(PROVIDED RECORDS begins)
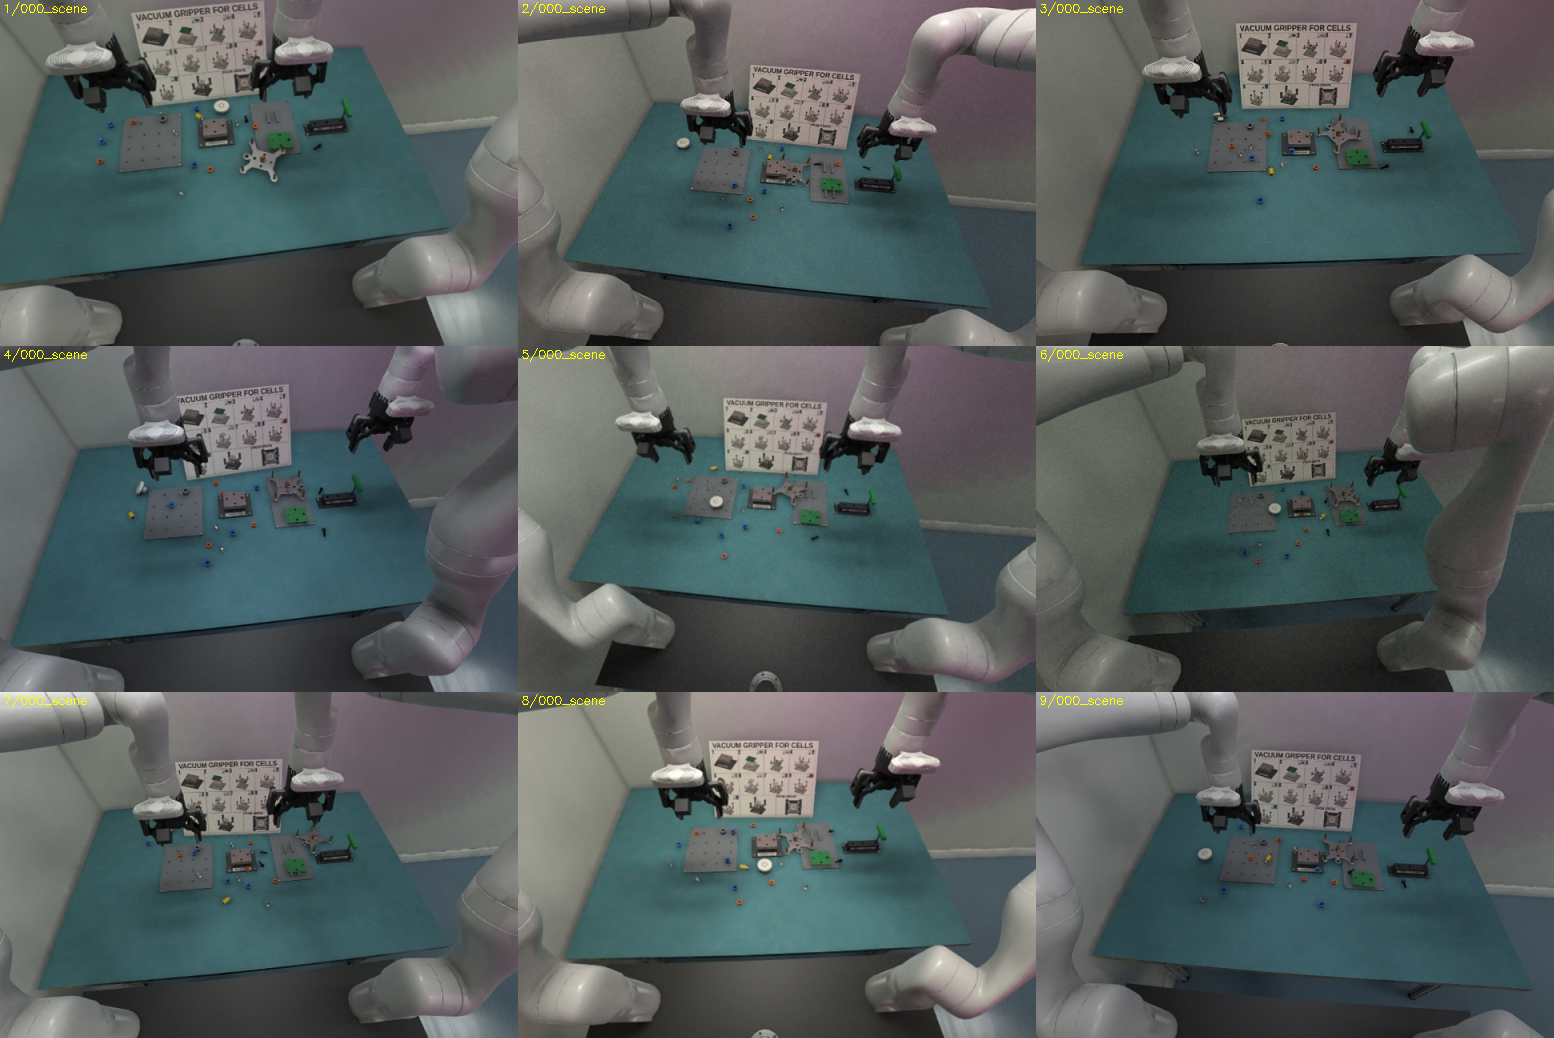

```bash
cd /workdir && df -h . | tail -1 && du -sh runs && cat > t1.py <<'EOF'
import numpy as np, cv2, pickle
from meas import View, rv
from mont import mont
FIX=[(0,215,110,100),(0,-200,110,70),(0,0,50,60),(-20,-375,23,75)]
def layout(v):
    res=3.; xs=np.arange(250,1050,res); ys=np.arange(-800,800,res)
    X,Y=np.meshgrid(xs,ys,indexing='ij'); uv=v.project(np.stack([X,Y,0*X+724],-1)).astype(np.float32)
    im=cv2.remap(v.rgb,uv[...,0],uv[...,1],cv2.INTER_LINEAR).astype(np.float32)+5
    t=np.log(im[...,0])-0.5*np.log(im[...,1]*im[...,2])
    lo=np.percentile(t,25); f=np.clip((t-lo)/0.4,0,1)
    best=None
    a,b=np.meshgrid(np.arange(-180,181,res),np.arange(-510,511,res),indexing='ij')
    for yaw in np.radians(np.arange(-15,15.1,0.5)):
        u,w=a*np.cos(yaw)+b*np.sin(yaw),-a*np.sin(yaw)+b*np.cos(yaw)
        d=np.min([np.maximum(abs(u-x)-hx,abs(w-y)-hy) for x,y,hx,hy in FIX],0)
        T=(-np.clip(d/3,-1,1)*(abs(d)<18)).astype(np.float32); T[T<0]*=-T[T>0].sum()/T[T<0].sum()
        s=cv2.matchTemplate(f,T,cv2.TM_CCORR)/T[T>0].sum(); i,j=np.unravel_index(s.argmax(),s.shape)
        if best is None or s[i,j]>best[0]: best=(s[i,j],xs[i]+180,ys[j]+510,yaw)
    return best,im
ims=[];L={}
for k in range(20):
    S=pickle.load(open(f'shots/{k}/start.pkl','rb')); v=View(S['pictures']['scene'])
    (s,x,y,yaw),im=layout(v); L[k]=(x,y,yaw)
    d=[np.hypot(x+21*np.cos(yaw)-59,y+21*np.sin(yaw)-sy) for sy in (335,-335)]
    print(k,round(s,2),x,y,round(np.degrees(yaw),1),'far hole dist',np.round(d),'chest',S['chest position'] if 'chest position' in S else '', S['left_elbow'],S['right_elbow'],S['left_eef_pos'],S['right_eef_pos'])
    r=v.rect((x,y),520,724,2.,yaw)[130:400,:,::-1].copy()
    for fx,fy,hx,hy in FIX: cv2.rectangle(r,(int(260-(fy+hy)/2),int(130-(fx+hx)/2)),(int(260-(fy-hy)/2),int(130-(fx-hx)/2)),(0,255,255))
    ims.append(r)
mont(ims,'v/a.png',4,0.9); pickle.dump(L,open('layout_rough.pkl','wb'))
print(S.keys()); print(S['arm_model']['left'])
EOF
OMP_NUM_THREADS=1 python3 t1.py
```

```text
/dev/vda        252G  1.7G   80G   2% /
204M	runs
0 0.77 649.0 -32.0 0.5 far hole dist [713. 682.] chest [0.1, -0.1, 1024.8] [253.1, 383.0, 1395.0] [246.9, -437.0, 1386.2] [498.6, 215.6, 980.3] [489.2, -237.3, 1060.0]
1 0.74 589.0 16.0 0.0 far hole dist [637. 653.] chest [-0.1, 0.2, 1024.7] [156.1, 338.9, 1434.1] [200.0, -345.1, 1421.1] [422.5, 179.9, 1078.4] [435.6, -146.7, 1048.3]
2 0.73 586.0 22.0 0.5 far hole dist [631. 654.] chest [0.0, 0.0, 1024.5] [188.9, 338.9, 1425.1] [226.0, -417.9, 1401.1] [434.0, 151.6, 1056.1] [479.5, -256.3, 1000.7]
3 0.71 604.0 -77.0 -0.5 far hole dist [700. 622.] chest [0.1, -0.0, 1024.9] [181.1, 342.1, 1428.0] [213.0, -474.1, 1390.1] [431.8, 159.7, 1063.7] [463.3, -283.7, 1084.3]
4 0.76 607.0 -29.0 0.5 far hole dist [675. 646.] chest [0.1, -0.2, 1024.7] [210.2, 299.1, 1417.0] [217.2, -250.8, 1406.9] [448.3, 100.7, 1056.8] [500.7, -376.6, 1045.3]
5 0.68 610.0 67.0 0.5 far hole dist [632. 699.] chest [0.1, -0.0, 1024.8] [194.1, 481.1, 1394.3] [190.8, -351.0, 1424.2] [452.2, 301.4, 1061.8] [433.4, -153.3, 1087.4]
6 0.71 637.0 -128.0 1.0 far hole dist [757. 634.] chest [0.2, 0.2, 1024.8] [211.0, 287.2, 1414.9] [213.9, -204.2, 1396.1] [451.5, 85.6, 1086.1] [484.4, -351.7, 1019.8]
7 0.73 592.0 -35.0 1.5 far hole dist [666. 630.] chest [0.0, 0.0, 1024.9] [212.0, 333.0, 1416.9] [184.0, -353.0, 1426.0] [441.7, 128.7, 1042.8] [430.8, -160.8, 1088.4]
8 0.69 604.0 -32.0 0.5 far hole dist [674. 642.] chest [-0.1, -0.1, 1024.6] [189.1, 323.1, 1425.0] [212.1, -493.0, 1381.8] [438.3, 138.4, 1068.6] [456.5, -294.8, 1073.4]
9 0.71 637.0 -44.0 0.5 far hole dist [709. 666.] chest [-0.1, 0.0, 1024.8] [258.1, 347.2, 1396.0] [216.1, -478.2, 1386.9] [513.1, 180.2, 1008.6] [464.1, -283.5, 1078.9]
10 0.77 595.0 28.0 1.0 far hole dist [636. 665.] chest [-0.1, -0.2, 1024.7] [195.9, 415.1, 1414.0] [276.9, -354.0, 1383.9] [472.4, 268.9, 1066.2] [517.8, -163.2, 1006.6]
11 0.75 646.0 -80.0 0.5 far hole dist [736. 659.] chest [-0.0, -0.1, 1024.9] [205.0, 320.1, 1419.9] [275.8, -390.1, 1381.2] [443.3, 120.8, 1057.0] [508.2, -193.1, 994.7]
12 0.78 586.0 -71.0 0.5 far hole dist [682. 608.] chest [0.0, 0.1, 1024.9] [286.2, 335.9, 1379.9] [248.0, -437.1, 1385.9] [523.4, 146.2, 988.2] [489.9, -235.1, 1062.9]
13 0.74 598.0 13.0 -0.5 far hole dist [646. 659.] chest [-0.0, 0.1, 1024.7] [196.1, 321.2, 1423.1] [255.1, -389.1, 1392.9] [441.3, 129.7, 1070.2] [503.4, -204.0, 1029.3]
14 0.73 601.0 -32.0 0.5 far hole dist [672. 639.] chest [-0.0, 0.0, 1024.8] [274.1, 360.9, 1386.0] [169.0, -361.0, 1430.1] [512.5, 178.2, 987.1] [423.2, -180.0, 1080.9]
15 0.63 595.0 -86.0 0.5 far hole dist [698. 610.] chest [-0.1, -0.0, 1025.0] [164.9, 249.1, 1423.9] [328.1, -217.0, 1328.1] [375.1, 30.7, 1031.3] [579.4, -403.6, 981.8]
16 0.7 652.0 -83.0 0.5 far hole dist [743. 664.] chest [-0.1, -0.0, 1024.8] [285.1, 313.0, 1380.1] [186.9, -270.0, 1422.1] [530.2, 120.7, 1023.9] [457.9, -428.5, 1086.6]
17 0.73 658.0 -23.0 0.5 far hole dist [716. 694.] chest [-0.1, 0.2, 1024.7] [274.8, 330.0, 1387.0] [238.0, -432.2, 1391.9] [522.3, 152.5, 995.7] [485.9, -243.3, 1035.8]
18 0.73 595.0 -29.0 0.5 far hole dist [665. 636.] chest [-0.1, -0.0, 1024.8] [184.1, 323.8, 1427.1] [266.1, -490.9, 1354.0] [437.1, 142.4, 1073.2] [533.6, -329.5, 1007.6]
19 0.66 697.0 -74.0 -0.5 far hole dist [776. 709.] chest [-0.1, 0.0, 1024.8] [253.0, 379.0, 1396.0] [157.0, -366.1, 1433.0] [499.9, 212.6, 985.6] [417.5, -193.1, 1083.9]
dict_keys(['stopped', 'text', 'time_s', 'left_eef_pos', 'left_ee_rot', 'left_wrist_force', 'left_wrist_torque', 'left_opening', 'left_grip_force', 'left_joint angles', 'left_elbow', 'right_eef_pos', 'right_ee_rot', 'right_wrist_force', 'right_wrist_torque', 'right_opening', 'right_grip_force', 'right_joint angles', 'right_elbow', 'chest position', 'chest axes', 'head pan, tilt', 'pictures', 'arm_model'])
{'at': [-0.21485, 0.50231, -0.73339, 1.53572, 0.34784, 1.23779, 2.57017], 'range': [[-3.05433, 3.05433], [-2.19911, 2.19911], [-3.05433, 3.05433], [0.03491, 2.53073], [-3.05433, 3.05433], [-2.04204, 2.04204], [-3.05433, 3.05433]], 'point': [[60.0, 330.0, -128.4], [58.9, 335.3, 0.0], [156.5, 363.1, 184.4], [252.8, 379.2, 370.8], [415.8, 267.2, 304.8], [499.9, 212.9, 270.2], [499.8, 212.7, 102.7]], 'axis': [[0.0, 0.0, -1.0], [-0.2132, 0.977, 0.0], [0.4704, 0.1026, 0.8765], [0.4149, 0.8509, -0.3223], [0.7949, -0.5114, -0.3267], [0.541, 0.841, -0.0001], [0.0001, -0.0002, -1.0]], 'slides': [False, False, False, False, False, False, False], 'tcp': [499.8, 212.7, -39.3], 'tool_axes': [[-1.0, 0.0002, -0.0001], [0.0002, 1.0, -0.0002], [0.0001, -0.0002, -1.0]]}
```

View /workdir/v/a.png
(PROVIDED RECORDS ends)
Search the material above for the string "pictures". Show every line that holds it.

    S=pickle.load(open(f'shots/{k}/start.pkl','rb')); v=View(S['pictures']['scene'])
dict_keys(['stopped', 'text', 'time_s', 'left_eef_pos', 'left_ee_rot', 'left_wrist_force', 'left_wrist_torque', 'left_opening', 'left_grip_force', 'left_joint angles', 'left_elbow', 'right_eef_pos', 'right_ee_rot', 'right_wrist_force', 'right_wrist_torque', 'right_opening', 'right_grip_force', 'right_joint angles', 'right_elbow', 'chest position', 'chest axes', 'head pan, tilt', 'pictures', 'arm_model'])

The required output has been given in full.